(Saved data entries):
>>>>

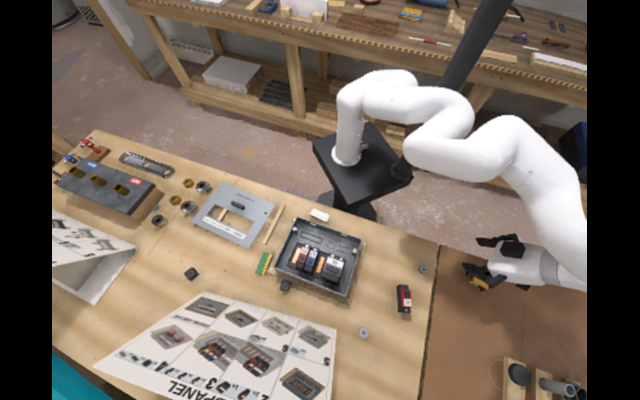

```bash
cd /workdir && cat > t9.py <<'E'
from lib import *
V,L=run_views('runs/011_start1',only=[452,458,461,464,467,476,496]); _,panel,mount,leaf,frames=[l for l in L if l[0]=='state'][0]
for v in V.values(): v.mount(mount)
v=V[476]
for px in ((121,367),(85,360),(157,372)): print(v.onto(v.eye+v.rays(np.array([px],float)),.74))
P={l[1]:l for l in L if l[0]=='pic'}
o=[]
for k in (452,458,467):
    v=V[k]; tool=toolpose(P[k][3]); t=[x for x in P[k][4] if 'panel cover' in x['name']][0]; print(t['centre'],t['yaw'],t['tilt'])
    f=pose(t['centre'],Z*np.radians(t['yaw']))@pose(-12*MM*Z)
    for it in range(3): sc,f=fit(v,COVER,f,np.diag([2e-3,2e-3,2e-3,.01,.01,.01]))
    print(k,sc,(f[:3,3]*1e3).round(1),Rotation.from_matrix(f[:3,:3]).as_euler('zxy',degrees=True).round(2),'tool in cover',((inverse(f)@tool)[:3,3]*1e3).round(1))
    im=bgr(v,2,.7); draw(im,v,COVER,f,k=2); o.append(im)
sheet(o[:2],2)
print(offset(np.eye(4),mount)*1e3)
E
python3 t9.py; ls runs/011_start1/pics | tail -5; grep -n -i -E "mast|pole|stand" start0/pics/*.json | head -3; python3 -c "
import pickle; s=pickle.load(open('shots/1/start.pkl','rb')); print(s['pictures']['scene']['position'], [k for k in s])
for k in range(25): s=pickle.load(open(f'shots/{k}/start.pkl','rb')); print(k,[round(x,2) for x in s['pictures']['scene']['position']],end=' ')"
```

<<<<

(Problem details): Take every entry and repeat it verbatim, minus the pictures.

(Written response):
```bash
cd /workdir && cat > t9.py <<'E'
from lib import *
V,L=run_views('runs/011_start1',only=[452,458,461,464,467,476,496]); _,panel,mount,leaf,frames=[l for l in L if l[0]=='state'][0]
for v in V.values(): v.mount(mount)
v=V[476]
for px in ((121,367),(85,360),(157,372)): print(v.onto(v.eye+v.rays(np.array([px],float)),.74))
P={l[1]:l for l in L if l[0]=='pic'}
o=[]
for k in (452,458,467):
    v=V[k]; tool=toolpose(P[k][3]); t=[x for x in P[k][4] if 'panel cover' in x['name']][0]; print(t['centre'],t['yaw'],t['tilt'])
    f=pose(t['centre'],Z*np.radians(t['yaw']))@pose(-12*MM*Z)
    for it in range(3): sc,f=fit(v,COVER,f,np.diag([2e-3,2e-3,2e-3,.01,.01,.01]))
    print(k,sc,(f[:3,3]*1e3).round(1),Rotation.from_matrix(f[:3,:3]).as_euler('zxy',degrees=True).round(2),'tool in cover',((inverse(f)@tool)[:3,3]*1e3).round(1))
    im=bgr(v,2,.7); draw(im,v,COVER,f,k=2); o.append(im)
sheet(o[:2],2)
print(offset(np.eye(4),mount)*1e3)
E
python3 t9.py; ls runs/011_start1/pics | tail -5; grep -n -i -E "mast|pole|stand" start0/pics/*.json | head -3; python3 -c "
import pickle; s=pickle.load(open('shots/1/start.pkl','rb')); print(s['pictures']['scene']['position'], [k for k in s])
for k in range(25): s=pickle.load(open(f'shots/{k}/start.pkl','rb')); print(k,[round(x,2) for x in s['pictures']['scene']['position']],end=' ')"
```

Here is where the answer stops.